У Триш на глазах уже выступили слезы, она со стуком поставила стакан на кофейный столик, и виски выплеснулось на дубовую столешницу. Потом она закрыла лицо руками и разрыдалась.

Грэм знал, что теперь сумеет ее утешить. Он подошел к жене, обнял ее и прошептал:

— Тихо, тихо. Все хорошо, Триш.

— Это ужасно, — всхлипывала она ему в плечо.

— Я выброшу эту кассету, если она такая ужасная.

Она заговорила сквозь муку, которая начала проясняться:

— Я уже ее выбросила. Я не могу позволить, чтобы эта вещь находилась в моем доме, когда здесь Кимберли. В одном доме с ней.

— Выбросила? — Выбросила оригинал, единственную запись с самым четким изображением, самым резким фокусом, самым ясным звуком. — Куда?

— В каком смысле? — Она отняла голову от его плеча, услышав удивление в голосе мужа, слезы замерли на глазах. — Выбросила, и все. — Она вытерла глаза, жирно размазав тушь. — А что такого? — Она поймала его взгляд, и ей не понравилось то, что она в нем увидела, до нее начало доходить. — Ты все знал, правда? Ты знал.

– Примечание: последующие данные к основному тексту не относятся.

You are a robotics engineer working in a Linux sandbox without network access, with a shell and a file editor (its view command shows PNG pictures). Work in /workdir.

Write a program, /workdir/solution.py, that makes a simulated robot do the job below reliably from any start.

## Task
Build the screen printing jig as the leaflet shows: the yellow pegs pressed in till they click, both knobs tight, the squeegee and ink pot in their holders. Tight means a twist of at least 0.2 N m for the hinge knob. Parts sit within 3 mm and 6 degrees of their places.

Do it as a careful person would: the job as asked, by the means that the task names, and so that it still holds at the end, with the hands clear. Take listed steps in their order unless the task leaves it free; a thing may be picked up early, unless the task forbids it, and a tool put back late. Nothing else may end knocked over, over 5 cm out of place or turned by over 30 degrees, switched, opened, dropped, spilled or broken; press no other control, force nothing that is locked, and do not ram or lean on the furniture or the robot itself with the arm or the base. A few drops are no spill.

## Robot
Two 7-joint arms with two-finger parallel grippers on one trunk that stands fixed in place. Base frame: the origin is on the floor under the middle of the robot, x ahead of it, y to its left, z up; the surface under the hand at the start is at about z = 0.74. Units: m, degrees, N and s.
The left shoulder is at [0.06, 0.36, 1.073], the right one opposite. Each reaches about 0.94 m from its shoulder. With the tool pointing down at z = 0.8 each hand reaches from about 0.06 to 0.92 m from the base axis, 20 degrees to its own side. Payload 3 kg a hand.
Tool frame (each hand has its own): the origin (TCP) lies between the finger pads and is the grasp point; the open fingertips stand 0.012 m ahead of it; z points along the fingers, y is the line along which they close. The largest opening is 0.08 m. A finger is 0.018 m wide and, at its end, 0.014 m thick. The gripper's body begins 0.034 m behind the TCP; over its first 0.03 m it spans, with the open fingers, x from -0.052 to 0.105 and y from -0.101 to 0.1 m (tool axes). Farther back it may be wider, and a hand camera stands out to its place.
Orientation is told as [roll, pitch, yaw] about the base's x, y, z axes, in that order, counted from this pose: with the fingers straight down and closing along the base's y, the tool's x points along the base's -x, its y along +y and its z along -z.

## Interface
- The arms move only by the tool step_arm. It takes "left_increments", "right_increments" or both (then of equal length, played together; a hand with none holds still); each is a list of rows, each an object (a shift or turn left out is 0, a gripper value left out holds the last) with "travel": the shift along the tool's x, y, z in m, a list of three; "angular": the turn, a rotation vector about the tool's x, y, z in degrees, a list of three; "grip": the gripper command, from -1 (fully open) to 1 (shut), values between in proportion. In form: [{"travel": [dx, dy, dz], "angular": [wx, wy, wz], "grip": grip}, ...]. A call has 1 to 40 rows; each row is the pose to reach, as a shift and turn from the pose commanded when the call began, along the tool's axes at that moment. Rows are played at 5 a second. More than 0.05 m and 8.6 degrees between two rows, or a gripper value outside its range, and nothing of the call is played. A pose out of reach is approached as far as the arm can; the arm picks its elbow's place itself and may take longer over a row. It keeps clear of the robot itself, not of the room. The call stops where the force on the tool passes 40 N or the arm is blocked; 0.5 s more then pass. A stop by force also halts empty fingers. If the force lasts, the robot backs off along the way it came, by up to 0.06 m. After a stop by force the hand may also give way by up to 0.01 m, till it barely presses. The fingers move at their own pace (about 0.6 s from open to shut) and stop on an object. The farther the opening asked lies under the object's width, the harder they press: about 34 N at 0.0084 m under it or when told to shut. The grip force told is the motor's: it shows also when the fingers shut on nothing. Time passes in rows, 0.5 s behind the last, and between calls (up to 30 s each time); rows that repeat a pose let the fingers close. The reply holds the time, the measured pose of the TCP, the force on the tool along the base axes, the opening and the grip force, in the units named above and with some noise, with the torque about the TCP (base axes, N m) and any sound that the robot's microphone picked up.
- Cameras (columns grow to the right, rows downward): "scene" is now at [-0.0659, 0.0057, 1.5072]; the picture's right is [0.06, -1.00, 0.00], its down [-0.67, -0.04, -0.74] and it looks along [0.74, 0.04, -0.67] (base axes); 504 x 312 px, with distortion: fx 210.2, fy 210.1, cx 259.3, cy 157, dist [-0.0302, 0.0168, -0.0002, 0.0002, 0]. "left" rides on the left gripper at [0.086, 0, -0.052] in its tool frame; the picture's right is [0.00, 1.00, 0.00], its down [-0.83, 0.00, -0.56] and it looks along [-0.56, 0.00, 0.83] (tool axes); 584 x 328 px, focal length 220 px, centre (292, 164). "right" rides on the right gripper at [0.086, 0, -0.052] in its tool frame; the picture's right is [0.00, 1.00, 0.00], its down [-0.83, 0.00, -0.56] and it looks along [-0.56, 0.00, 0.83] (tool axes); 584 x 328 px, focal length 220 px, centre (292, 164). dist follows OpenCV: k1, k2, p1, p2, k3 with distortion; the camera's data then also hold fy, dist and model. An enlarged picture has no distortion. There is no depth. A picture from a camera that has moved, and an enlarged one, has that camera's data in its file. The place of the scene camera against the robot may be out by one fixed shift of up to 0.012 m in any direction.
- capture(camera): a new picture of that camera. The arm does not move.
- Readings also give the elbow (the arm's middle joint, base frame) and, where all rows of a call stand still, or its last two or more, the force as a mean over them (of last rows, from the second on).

— Нет, Триш, послушай, просто это не моя кассета. Она принадлежит одному очень влиятельному человеку. Он одолжил ее мне. Я должен ее вернуть, или у меня будут неприятности.

— О ком ты говоришь?

— Я не могу тебе сказать.

— Кто это, ради бога, кто?! — закричала она. — Грэм, я твоя жена!

— Триш, тише. — Он оглянулся на лестницу. — Кимберли спит.

— Говори, — потребовала она, уже тише процедив сквозь плотно стиснутые зубы.

— Питер Бартлетт, — соврал он, убивая двух зайцев одним выстрелом. Больше не надо будет морочить себе голову приглашением на ужин к этой парочке скучных пожилых историков. — Не надо было тебе говорить.

— Питер. — Триш медленно покачала головой. — Нет, я не могу в это поверить.

— Да, это он.

— Нет.

— Во что только не ввязываются люди, с виду никогда не подумаешь. Неужели все настолько ужасно? Я хочу сказать, это что, все по-настоящему или постановка?